Его тон был хорош. Безразличный, деловой, с тонким намеком на сарказм. Он заставлял меня восстанавливаться. Я поцокала языком.
– Даже не надейся.
– Как один одиночка другому скажу, что я знаю приметы. Ты делаешь, что должна, даже если это ведет тебя к саморазрушению.

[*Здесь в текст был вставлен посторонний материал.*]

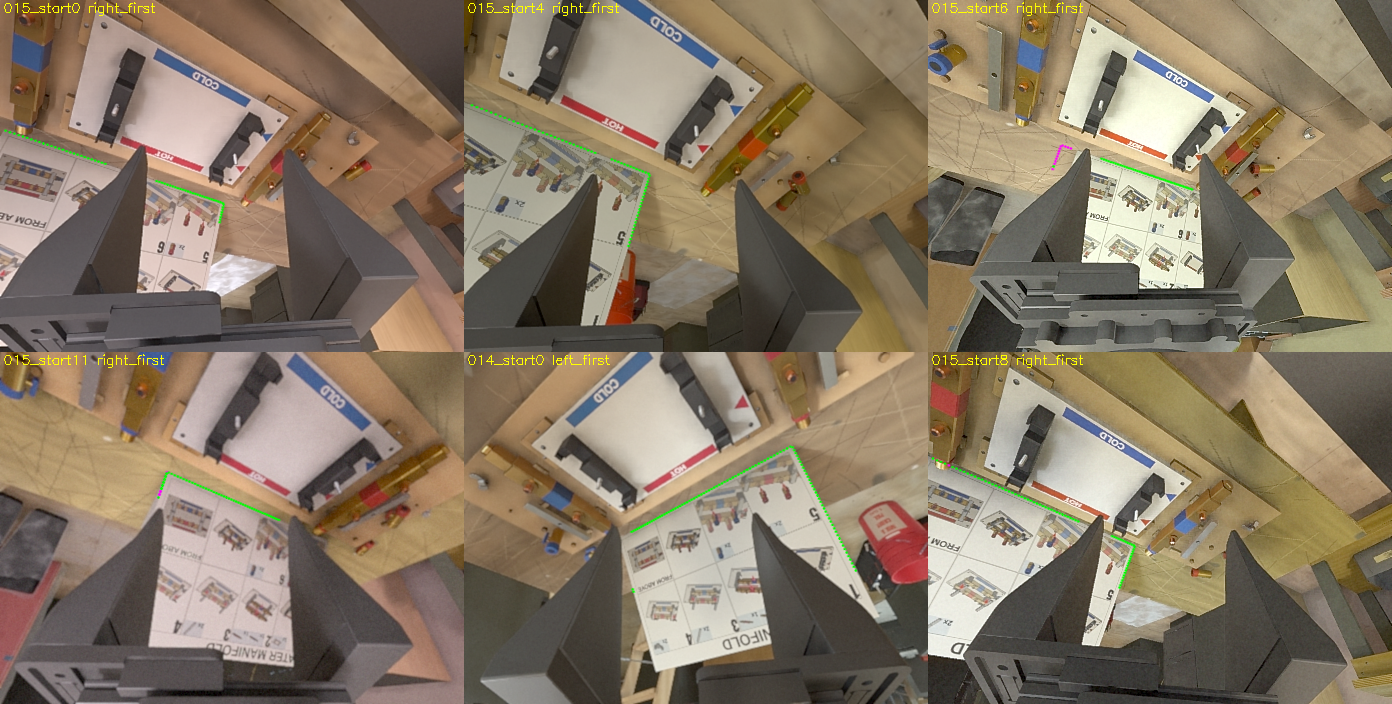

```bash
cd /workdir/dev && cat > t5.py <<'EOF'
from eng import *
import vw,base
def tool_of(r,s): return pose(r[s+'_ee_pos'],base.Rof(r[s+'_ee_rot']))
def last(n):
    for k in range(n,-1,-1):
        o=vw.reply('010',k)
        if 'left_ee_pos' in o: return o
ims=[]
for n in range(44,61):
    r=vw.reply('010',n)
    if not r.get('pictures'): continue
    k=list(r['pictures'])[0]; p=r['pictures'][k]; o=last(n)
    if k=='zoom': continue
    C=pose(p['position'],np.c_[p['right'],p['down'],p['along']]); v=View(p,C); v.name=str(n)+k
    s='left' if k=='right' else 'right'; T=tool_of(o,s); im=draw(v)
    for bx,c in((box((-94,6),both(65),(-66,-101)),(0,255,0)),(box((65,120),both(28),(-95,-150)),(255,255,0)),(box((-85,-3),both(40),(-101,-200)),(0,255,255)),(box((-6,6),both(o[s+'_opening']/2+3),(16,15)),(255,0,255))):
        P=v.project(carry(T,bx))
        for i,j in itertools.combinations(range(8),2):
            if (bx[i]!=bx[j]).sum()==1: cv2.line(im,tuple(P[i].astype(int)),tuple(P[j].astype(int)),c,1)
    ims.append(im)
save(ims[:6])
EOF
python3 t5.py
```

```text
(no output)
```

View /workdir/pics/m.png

– Если найдешь мой объеденный труп в волчьей берлоге, прошу, не думай, что я естественным образом сама бросилась им в зубы в припадке суицидального отчаянья. И не сжигай этот дом, несмотря на приметы. Я недавно изменила завещание в твою пользу.
Он замер. Его взгляд проникал мне в душу, оценивая и пытаясь принять дикость того, что я только что сказала.
– Ты не шутишь? – изумленно выдохнул он.
– Не шучу. Нет.
– Кэти, это не то, чего я…
– Избавь меня от этого раболепия. Но, как я понимаю, ты не станешь сжигать этот дом, зная, что он принадлежит тебе?
Он сделал глубокий вдох. И снова сверкнул на меня глазами.
– Прости, но мы с тобой заключили сделку. Если ты умрешь, дом сгорит.
– Изначальная угроза звучала иначе.
– Я только что ее переделал.
– Но ты всерьез. Ты действительно всерьез.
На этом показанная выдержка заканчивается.